I drop the letter onto Melody’s lap, and she grabs my arms and ties them tightly around her chest. I never thought I’d be listening to my words while holding this woman in my arms. I didn’t think I was going to make it out of there alive, not after that first attack. “That was a brutal awakening. I didn’t think we would skate by without seeing the effects of combat and attacks, but no matter what I imagined or tried to prepare myself for, it didn’t come close to what I saw that day. It didn’t get easier after that andI didn’t become numb like I thought I would. I walked around in fear, stayed awake at night in fear and wondered if those days that felt like we were in Hell, were my life’s purpose. The training I had—it prepared me for all the physical strength I would need to survive, but there’s no training for luck, and luck is all we had most days.”

“Did you lose any of your men that day?”

I shake my head. “No, none of us were in the market thankfully, but whether it was one of us or another innocent human being, no one deserves to go out that way.”

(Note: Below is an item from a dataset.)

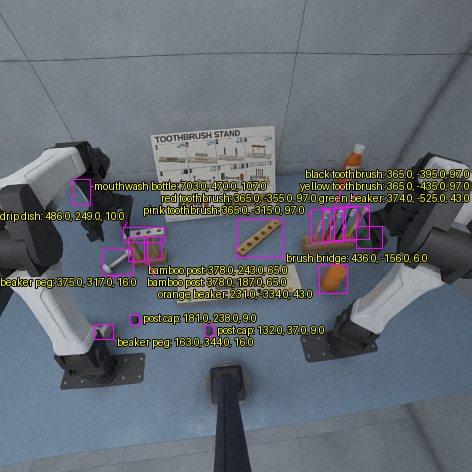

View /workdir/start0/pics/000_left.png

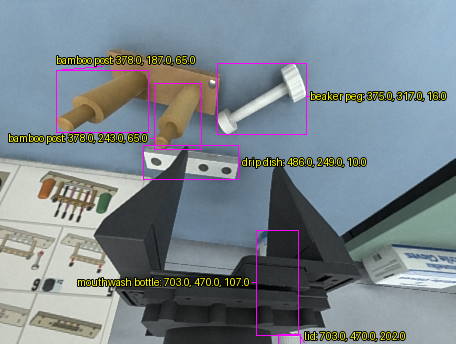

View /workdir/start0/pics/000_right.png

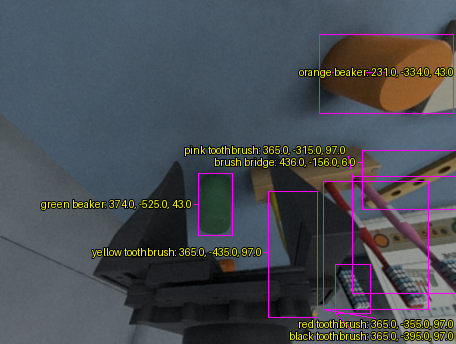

“What did you do after you finished cleaning up from the attack?” she asks. No one has asked me this question before because no one knows about that attack.

“We marched forward toward our next destination. We received communications on expected threats, but a lot of times, we didn’t know how, or where the damage would be. We didn’t even know the difference between the good guys and the bad guys sometimes. They would try to fool us. I never knew what to think, so I had watched for unusual twitches and eye movements. I learned their behaviors and tried to seek out the danger before they had an opportunity to pounce on us.”

“They don’t report those kinds of updates on the news,” Melody says.

“The public shouldn’t have to bear witness to a lot of what we saw. Your imagination is enough.”